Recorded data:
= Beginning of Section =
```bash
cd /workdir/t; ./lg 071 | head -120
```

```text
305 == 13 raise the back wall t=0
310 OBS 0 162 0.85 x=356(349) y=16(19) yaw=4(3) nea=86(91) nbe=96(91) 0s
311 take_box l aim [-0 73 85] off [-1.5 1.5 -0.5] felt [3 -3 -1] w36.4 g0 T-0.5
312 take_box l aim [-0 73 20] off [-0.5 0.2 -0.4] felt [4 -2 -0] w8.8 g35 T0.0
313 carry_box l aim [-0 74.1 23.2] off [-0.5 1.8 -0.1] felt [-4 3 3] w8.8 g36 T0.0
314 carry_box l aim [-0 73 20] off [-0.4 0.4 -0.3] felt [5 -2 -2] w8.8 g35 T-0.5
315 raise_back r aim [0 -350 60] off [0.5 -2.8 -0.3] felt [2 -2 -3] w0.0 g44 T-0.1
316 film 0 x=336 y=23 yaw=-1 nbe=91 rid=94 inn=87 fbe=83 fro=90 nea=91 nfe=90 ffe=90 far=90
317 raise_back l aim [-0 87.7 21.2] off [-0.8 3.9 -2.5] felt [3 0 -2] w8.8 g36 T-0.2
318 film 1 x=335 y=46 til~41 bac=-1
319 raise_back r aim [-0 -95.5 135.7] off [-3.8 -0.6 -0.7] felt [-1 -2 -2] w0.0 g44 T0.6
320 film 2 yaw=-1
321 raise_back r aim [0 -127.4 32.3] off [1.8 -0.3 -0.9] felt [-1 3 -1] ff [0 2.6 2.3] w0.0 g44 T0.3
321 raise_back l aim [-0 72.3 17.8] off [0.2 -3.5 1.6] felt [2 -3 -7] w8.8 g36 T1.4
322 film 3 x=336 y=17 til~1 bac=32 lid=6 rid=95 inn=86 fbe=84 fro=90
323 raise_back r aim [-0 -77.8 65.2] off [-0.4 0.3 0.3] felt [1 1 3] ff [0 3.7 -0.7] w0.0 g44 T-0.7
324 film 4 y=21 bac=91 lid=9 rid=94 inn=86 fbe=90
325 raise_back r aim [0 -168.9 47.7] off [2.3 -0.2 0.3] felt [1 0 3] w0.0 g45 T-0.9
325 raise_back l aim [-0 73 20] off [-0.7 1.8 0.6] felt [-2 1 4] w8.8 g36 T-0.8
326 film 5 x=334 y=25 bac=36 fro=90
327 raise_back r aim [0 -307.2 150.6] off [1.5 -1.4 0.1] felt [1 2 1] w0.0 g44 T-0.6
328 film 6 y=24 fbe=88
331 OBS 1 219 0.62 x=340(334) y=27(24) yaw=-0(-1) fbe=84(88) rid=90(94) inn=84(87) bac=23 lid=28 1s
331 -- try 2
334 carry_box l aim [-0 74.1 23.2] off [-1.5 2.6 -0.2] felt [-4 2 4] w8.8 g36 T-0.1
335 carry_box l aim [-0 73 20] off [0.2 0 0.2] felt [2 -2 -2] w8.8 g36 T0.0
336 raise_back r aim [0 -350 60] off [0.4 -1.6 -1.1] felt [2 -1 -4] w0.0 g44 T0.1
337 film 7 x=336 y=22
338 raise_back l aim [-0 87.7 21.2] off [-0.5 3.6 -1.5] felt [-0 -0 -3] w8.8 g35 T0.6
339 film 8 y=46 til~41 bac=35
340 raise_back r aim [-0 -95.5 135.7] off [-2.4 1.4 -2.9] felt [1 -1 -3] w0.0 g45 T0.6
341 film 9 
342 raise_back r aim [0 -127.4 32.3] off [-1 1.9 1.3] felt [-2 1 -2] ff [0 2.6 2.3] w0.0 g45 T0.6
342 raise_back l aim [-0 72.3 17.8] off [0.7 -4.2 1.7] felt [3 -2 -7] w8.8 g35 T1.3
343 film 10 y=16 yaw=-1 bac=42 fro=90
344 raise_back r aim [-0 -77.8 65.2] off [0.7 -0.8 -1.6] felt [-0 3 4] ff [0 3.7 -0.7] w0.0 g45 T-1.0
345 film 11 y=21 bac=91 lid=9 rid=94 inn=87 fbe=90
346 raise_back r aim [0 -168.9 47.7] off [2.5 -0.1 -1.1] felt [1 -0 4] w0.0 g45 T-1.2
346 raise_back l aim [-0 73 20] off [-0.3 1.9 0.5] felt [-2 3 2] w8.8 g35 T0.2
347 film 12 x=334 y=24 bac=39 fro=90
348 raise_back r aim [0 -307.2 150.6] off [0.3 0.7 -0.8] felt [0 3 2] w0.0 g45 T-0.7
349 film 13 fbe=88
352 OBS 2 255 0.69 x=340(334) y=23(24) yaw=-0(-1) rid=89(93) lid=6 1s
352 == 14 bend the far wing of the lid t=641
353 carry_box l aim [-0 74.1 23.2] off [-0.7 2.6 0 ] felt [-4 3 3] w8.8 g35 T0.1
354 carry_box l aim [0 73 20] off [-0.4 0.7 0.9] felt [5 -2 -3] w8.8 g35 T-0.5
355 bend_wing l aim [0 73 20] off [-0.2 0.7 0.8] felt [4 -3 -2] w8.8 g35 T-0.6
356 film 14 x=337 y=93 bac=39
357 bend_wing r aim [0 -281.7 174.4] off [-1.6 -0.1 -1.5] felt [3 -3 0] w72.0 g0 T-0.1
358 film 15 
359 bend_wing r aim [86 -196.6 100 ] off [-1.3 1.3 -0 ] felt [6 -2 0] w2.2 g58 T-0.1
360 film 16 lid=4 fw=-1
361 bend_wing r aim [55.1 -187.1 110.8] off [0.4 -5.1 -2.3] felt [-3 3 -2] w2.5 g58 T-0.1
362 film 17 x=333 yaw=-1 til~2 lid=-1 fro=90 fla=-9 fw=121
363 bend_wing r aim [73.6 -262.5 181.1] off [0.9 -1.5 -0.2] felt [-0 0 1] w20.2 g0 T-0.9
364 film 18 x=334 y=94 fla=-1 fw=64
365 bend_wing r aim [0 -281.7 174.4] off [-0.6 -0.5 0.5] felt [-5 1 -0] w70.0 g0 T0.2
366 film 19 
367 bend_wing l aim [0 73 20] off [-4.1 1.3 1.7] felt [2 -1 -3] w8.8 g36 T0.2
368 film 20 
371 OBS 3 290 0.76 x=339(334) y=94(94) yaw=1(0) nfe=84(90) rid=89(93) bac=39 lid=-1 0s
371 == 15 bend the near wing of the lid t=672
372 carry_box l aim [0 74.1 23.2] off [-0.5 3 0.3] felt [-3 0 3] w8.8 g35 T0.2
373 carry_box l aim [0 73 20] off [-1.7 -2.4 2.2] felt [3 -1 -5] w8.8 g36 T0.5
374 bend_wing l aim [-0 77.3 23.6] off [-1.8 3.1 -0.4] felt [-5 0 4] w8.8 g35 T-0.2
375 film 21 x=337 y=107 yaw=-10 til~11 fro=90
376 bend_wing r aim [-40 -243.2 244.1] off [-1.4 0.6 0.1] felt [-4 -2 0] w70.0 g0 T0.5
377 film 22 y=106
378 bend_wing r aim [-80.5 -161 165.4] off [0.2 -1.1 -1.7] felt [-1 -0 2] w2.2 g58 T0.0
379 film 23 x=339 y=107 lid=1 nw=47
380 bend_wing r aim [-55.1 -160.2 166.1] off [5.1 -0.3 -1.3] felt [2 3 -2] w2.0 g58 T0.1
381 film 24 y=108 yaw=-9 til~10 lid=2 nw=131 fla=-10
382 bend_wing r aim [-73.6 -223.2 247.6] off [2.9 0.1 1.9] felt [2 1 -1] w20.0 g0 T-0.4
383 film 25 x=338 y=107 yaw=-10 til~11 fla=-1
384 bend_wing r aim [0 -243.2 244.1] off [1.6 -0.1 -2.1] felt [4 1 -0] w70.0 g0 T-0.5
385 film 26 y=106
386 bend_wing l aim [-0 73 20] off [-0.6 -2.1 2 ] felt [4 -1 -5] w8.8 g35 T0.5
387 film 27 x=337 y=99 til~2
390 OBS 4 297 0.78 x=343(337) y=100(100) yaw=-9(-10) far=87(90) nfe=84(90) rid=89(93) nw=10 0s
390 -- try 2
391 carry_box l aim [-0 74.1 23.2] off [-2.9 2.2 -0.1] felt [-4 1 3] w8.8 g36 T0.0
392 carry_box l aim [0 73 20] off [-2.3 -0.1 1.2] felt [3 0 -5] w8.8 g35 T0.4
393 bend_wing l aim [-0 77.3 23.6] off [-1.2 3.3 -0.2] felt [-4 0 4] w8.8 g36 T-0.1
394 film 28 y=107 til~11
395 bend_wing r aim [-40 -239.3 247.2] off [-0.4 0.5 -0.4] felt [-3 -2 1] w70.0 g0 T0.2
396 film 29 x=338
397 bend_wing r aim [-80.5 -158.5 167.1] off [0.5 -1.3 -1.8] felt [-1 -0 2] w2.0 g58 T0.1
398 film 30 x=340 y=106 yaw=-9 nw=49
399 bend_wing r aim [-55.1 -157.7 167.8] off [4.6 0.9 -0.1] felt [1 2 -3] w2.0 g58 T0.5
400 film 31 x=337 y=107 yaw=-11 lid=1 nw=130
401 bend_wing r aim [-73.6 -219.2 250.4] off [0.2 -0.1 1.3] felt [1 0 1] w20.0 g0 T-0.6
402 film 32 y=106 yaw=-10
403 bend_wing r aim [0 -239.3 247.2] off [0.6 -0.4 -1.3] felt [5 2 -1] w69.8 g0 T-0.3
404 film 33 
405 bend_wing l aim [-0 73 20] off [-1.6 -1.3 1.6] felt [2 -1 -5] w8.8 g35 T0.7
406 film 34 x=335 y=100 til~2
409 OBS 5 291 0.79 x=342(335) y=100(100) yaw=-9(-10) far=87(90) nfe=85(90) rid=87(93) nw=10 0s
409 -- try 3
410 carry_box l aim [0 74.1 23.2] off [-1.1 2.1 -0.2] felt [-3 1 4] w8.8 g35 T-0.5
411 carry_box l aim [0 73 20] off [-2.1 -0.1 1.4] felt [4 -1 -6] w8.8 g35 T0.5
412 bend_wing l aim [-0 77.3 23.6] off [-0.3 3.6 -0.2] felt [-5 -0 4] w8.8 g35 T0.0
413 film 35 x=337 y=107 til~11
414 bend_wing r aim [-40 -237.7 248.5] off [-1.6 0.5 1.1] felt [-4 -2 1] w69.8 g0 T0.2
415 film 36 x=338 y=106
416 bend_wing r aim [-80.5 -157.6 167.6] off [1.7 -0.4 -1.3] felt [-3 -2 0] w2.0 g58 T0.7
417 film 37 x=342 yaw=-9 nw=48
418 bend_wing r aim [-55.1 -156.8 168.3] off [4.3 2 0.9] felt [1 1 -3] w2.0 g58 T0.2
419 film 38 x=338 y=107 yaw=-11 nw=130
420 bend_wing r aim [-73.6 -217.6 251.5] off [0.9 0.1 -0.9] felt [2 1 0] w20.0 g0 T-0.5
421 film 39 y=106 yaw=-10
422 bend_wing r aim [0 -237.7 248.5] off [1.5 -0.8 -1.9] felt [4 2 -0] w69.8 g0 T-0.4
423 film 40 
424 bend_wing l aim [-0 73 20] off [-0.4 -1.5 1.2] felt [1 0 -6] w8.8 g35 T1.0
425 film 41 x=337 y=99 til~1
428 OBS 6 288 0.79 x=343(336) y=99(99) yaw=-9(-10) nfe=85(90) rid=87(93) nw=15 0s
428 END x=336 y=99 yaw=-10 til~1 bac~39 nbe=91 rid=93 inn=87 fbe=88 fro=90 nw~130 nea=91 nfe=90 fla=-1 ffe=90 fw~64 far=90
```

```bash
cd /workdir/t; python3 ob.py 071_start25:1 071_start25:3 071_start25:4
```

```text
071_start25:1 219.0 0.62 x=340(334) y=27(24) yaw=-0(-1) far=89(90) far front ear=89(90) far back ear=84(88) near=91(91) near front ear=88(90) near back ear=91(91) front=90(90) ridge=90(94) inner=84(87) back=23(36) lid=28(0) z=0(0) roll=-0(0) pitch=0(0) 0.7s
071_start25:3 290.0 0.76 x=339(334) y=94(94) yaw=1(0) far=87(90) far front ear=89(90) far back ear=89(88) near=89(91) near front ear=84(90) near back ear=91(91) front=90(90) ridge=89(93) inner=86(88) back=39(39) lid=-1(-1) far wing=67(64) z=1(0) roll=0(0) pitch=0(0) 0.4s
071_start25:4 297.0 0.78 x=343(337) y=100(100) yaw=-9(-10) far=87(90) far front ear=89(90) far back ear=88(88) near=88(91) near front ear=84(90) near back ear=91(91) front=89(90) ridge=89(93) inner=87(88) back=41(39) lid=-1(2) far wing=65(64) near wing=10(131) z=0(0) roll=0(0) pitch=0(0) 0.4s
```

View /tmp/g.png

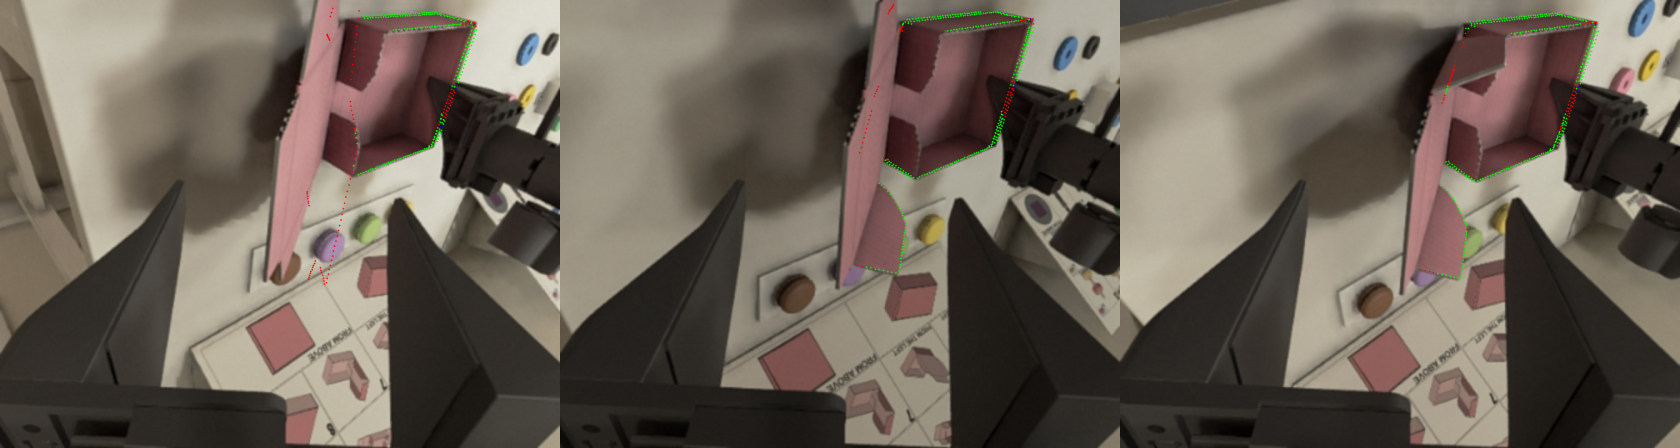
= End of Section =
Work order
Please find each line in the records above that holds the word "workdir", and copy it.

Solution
cd /workdir/t; ./lg 071 | head -120
cd /workdir/t; python3 ob.py 071_start25:1 071_start25:3 071_start25:4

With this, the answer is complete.